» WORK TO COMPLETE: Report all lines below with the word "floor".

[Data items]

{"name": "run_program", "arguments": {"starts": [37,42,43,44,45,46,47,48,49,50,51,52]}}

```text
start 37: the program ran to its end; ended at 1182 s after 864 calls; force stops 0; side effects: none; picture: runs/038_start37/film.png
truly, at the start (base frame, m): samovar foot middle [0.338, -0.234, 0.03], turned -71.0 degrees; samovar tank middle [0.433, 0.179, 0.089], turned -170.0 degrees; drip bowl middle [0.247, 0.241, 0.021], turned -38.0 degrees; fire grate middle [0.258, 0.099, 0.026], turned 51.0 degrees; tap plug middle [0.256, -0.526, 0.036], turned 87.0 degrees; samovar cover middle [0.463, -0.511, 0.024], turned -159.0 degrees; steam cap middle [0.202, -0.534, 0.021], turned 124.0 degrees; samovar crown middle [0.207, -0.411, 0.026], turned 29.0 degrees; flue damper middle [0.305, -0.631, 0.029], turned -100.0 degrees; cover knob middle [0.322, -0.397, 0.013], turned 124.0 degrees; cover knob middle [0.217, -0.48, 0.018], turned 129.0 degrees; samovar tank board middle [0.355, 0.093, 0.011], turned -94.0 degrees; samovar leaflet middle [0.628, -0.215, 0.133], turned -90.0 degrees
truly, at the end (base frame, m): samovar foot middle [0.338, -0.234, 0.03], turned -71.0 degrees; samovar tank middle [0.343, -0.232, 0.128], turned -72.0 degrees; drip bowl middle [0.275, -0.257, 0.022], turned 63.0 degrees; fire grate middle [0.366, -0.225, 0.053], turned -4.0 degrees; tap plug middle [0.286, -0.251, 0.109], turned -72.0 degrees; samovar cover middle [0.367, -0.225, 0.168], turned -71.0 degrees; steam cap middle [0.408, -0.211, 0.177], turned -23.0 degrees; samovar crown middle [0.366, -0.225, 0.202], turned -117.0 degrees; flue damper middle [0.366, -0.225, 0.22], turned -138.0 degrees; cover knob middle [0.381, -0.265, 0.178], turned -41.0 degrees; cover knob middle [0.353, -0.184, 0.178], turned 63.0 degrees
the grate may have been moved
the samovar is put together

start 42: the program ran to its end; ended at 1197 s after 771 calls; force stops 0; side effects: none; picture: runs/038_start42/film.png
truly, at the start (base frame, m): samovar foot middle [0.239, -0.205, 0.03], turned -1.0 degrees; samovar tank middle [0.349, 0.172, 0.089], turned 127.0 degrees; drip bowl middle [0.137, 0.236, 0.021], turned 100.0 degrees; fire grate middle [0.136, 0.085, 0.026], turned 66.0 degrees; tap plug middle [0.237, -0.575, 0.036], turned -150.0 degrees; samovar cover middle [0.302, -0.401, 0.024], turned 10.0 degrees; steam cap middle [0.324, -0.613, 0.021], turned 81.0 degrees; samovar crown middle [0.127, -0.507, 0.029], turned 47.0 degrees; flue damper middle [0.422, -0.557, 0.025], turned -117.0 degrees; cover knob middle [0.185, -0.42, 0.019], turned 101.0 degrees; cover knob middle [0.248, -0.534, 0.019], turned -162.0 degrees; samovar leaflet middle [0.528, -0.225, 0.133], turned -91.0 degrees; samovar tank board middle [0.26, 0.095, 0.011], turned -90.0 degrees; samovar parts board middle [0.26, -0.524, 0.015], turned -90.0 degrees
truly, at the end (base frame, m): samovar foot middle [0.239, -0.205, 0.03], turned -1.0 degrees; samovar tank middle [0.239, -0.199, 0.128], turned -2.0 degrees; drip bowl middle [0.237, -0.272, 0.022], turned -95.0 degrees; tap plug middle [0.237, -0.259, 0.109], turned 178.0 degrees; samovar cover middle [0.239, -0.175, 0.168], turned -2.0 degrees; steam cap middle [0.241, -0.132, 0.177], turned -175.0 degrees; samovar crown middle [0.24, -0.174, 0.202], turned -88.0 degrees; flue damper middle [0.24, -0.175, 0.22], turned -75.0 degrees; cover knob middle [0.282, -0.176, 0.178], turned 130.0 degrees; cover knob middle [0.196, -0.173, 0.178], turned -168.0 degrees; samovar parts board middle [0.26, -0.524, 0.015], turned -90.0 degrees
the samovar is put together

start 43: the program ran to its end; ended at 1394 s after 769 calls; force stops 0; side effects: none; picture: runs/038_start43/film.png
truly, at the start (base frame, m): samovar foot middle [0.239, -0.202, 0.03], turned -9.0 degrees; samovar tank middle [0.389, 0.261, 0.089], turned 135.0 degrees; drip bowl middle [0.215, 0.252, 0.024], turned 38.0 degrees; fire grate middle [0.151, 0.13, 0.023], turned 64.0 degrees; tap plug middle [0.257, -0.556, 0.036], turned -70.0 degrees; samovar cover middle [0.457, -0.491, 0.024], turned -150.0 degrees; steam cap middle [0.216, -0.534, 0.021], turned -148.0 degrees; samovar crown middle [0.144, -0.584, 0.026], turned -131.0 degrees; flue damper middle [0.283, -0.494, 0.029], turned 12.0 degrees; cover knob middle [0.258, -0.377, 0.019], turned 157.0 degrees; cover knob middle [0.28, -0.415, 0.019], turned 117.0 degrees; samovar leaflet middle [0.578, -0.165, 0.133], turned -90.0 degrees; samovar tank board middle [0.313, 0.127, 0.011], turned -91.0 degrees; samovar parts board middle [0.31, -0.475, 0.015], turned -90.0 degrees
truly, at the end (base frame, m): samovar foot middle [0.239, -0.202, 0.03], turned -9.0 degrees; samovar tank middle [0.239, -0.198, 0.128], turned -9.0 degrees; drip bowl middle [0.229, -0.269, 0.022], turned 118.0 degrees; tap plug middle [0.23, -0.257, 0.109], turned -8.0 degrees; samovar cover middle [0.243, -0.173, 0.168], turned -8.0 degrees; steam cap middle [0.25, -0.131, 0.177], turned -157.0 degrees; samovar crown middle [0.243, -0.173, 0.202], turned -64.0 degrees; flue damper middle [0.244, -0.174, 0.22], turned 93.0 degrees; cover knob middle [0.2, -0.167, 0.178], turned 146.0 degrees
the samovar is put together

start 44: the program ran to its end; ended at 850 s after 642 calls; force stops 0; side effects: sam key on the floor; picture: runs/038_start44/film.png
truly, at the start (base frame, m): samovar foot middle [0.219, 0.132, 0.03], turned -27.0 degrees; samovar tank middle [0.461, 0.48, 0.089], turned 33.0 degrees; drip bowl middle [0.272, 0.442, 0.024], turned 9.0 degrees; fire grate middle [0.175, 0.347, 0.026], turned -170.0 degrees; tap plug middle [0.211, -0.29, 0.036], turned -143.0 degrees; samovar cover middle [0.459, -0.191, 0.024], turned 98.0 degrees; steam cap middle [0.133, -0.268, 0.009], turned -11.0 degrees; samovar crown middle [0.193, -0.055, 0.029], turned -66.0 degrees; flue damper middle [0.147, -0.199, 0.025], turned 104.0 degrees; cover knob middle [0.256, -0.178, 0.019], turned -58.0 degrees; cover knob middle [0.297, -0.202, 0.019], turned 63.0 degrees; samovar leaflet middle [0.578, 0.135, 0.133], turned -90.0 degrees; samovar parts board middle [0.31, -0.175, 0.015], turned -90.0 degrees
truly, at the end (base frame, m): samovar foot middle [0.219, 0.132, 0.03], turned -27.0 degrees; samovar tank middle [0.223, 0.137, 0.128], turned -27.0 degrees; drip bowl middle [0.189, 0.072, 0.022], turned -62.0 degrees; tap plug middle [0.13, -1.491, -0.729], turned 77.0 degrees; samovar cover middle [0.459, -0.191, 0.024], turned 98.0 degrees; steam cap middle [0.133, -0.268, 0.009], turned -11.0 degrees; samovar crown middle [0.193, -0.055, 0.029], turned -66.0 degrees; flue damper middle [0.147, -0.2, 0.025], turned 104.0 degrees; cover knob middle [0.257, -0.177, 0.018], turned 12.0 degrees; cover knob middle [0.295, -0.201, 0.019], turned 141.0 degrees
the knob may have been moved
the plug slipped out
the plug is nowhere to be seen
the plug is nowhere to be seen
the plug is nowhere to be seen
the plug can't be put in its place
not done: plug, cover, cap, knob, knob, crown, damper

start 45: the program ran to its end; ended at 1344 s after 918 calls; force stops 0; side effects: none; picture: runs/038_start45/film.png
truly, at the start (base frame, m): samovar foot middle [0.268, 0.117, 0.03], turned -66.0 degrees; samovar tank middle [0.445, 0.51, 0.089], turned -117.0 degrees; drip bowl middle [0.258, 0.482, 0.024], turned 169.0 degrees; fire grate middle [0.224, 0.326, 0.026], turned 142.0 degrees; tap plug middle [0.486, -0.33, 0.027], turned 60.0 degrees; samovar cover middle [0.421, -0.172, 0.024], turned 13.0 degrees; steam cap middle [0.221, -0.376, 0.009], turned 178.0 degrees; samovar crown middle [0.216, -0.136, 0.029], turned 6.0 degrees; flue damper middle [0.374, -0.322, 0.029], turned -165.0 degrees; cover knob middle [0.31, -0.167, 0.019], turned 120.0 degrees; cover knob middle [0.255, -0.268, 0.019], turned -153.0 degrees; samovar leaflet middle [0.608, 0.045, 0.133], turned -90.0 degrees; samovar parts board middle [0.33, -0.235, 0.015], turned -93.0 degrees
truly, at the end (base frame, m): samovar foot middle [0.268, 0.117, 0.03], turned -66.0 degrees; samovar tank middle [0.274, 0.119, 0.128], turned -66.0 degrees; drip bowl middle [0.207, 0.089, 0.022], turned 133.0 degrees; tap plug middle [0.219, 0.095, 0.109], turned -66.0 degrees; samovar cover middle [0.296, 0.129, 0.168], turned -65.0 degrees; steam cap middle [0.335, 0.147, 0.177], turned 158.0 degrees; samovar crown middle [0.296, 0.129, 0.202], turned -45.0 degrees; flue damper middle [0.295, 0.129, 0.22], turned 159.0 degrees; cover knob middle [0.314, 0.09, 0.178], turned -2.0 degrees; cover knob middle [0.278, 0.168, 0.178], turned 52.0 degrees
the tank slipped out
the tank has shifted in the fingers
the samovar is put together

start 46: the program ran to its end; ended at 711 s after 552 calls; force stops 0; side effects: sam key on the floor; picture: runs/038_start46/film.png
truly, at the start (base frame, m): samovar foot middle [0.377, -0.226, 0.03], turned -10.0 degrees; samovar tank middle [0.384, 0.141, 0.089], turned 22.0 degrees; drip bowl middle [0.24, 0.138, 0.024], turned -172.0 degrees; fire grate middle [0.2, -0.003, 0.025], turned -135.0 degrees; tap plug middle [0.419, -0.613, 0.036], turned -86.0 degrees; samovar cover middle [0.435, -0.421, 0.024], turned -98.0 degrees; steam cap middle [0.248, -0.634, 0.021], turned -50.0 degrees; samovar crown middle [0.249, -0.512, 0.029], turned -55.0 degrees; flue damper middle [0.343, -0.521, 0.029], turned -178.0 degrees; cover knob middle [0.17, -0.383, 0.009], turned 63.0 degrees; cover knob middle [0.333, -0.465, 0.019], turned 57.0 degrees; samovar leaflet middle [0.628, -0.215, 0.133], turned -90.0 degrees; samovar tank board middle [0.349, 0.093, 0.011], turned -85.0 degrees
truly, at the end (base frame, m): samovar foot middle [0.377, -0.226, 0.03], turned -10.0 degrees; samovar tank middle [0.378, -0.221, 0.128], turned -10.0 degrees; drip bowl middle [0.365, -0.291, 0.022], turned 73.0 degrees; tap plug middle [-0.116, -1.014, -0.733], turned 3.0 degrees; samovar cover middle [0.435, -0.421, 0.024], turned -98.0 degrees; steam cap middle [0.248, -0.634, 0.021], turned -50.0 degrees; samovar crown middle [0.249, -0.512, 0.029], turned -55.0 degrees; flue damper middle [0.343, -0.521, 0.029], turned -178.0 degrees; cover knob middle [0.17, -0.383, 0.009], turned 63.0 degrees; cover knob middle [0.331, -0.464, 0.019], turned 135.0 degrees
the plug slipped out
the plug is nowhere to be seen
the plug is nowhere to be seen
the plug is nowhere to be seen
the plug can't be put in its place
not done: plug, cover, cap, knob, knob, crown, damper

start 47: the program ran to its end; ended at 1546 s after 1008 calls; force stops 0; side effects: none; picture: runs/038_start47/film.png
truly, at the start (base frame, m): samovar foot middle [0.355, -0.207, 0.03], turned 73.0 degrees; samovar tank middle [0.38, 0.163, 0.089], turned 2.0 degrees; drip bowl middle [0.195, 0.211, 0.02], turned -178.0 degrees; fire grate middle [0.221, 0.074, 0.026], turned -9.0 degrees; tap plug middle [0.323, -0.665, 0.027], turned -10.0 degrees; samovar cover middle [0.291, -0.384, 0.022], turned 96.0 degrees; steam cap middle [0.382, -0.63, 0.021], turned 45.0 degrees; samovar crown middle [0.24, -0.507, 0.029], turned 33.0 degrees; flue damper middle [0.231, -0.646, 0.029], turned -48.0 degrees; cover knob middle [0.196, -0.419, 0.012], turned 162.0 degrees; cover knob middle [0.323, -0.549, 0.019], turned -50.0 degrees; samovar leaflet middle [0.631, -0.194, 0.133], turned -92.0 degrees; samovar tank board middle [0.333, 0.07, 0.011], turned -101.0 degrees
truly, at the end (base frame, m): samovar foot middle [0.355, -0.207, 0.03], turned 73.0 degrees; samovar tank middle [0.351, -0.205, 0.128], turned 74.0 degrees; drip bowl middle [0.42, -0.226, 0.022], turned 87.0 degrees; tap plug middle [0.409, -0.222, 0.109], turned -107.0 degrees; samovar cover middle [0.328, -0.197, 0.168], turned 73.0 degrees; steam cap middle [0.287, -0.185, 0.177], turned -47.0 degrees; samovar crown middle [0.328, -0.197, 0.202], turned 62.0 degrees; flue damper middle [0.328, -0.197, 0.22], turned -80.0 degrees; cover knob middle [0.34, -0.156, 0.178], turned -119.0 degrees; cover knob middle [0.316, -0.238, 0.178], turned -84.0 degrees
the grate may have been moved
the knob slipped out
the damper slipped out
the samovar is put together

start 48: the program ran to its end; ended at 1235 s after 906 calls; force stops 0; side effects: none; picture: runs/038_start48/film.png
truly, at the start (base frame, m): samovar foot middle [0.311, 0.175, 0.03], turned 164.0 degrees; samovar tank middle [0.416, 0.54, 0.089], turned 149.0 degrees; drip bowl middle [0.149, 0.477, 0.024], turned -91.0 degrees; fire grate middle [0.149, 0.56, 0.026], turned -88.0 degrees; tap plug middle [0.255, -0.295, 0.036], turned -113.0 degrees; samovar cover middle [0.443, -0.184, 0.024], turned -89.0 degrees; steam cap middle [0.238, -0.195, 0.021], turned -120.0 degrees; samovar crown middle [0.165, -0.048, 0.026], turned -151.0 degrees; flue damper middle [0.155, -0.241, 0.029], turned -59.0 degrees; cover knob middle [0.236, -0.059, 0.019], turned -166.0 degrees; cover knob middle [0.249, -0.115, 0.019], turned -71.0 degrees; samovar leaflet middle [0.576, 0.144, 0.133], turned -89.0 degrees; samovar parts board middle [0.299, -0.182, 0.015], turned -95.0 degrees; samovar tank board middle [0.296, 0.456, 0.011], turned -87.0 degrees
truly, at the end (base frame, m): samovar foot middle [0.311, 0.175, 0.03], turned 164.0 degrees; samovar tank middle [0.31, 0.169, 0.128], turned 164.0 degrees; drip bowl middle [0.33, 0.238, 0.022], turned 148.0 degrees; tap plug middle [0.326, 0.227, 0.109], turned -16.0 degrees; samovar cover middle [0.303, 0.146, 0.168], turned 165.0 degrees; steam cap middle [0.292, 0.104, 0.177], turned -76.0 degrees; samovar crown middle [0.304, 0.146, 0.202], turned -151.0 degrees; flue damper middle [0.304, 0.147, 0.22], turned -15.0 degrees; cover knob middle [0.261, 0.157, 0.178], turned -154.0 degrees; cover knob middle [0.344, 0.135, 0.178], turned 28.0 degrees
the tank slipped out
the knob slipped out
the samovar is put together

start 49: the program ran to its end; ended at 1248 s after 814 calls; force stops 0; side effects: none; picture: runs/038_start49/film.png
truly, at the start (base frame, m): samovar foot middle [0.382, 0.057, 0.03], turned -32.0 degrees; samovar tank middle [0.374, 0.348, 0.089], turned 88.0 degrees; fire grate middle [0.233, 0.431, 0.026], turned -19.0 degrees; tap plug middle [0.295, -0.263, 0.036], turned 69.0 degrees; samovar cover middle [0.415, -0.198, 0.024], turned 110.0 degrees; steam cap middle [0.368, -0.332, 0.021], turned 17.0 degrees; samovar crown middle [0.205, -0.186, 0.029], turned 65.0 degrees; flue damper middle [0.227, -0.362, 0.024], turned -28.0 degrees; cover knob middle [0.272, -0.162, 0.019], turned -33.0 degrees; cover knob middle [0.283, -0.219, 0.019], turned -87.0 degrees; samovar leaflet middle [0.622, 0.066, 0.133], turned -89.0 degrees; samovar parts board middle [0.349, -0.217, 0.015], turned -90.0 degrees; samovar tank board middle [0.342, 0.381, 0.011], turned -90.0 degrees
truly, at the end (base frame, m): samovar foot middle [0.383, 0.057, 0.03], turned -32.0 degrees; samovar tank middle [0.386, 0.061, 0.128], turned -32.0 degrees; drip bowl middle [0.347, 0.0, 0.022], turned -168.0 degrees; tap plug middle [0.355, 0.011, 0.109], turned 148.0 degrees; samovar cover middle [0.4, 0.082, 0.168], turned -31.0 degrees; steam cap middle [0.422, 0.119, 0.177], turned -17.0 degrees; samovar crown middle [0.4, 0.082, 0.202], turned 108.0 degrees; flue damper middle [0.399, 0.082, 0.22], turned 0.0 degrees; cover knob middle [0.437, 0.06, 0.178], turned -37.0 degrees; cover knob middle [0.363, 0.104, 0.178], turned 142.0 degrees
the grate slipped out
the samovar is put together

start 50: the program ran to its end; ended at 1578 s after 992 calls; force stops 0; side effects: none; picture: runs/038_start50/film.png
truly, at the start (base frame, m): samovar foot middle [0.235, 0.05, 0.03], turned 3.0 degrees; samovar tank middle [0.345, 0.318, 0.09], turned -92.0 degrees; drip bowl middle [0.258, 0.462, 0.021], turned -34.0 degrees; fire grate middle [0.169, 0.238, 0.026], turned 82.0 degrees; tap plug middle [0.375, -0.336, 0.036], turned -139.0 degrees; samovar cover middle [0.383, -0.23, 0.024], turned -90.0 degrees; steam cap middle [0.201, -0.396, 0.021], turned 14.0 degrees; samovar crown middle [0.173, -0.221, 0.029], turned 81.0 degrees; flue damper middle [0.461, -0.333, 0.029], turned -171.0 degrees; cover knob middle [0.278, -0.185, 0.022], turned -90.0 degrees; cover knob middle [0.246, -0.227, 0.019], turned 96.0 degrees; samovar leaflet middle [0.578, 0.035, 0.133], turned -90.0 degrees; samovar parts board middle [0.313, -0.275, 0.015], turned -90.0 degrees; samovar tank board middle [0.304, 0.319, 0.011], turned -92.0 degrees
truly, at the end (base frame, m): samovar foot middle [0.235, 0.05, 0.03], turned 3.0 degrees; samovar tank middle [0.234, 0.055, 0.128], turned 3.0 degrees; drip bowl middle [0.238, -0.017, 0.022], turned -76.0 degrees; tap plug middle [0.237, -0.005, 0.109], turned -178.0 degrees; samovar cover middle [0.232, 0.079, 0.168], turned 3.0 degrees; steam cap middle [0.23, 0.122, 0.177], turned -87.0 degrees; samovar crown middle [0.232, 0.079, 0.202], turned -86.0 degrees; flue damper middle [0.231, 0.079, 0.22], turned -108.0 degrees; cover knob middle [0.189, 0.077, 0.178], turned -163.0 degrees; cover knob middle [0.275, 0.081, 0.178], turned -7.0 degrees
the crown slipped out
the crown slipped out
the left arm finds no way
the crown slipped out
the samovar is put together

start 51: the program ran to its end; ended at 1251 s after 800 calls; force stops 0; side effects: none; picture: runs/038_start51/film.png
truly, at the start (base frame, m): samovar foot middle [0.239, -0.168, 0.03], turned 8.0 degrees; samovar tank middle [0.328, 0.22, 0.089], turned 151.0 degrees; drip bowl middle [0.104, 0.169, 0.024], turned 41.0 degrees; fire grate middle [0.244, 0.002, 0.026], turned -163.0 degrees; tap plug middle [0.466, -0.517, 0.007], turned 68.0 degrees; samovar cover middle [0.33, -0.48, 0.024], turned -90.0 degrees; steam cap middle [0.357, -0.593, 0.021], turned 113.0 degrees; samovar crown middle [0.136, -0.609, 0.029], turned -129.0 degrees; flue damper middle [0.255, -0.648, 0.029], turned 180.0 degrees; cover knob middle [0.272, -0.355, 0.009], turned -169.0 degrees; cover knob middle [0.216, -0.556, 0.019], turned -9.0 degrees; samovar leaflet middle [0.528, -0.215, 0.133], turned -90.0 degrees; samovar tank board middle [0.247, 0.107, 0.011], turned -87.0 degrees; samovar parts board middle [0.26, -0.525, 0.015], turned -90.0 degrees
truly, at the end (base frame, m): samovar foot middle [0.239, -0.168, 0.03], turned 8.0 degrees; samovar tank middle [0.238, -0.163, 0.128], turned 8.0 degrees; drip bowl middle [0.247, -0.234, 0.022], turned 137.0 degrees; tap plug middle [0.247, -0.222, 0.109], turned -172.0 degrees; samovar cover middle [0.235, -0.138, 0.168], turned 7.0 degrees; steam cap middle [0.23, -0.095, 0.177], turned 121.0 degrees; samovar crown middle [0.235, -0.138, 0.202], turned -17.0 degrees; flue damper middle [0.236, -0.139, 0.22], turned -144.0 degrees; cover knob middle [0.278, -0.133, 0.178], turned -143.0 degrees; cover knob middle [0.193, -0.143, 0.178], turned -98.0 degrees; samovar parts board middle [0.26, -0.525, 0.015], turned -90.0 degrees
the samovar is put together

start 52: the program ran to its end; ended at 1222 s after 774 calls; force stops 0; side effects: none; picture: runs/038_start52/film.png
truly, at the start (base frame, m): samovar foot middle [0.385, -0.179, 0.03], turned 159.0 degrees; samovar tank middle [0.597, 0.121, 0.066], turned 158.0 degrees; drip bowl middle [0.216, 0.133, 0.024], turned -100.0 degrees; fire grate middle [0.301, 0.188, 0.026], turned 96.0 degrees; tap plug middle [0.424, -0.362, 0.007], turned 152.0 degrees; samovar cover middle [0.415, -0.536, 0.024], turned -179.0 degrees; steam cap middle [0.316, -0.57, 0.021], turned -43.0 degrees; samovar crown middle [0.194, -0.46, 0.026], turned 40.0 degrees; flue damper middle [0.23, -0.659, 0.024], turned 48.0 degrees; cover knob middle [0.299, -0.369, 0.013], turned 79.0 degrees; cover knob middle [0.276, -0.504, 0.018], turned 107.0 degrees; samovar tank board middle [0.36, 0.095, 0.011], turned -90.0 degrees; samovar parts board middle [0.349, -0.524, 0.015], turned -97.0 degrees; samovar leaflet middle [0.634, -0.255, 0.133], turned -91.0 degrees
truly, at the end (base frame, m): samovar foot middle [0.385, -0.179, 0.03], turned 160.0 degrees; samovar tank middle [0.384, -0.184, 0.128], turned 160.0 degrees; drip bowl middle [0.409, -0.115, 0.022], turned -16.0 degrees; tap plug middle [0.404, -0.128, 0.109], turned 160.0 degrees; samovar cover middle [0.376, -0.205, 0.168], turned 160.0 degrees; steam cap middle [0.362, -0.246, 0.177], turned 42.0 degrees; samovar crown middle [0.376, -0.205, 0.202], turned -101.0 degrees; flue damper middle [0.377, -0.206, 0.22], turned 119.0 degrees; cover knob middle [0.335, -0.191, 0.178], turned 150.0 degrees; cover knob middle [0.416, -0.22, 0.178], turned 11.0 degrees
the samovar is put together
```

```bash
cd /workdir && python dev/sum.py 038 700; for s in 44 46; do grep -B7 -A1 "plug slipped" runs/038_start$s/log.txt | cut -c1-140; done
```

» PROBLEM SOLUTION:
start 44: the program ran to its end; ended at 850 s after 642 calls; force stops 0; side effects: sam key on the floor; picture: runs/038_start44/film.png
start 46: the program ran to its end; ended at 711 s after 552 calls; force stops 0; side effects: sam key on the floor; picture: runs/038_start46/film.png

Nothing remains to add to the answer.